High Frequency

We feel the need for some method of long-distance communication.  Currently, we lose access to weather forecasts as soon as we leave Wi-Fi and VHF range, both of which are very short, about 2 and 20 miles respectively.  We’re fair weather sailors and depend heavily on weather forecasts when traveling.  We also like to get off the beaten path, but feel the need to stay at least somewhat connected by email.

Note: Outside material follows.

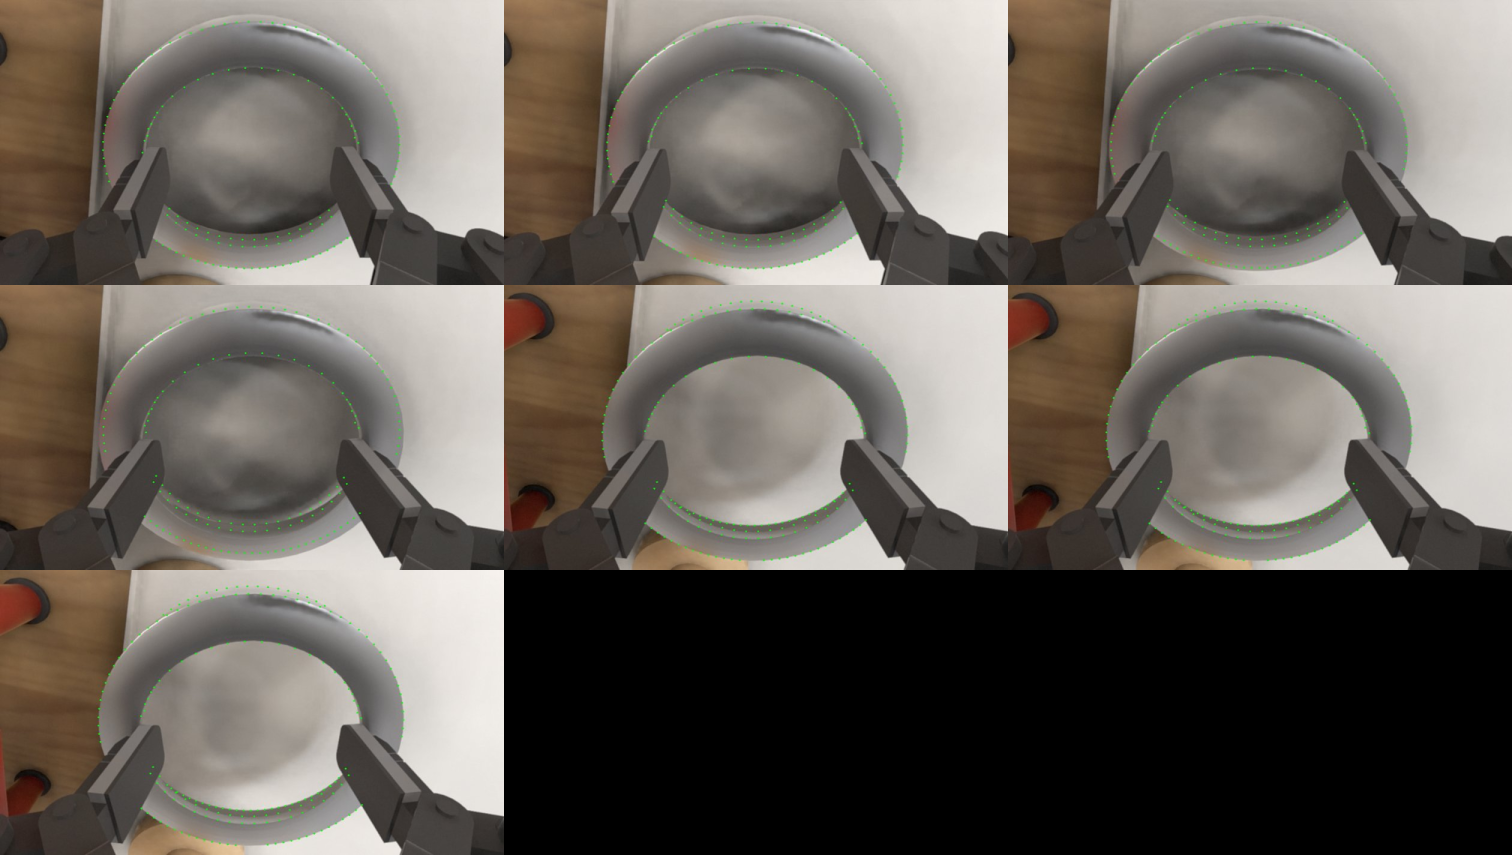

There is much debate about whether a marine HF radio (called Single Side-Band, or SSB) or a satellite phone is best to fill this need.  Of course, each has its own strengths and weaknesses:

  • SSB radio supplies broadcast or “party line” communication where one station can talk to many.  The satellite phone is point-to-point just like a regular phone.
  • SSB can transmit and receive over thousands of miles and potentially halfway around the world (depending on atmospheric conditions).  The satellite phone can call any telephone from almost anywhere on the globe (depending on provider).
  • SSB can only communicate with other stations, while the phone can only communicate with other phones.  So you need the satellite phone to call mom on her birthday, and the radio to talk to another boat.
  • SSB is far more technically complex to install and operate.  The satellite phone is as simple to use as a terrestrial cell phone.
  • SSB transceivers (transmit & receive) are very expensive, probably $3000 for a new unit with installation.  Handheld satellite phones are available for under $1000.
  • SSB is free to operate, while the satellite airtime costs upwards of $1/min.
  • An SSB radio can receive synoptic weather charts that are faxed from various met offices around the world.  A computer or dedicated weatherfax machine are required.  The satellite phone could receive the same information electronically via email.
  • Satellite phones can send and receive text messages.  Texts can typically be sent to the phone for free from the provider’s website.
  • Both can transmit and receive data.  The SSB requires an expensive Pactor modem to communicate with shoreside radio stations for sending and receiving email.  A satellite phone works like an old-school dialup computer modem, effectively putting you directly on the Internet.  Both are very slow and greatly benefit from services that filter and compress email messages.
  • It is technically possible to get higher data speeds and always-on access from a satellite system, but the equipment is very expensive and then the bandwidth pricing is about $10/MB.  Maybe someday.
  • Both are susceptible to atmospheric weather, but SSB moreso.  Both would likely be useless in the event of a major disruption like a volcanic eruption or solar storm.  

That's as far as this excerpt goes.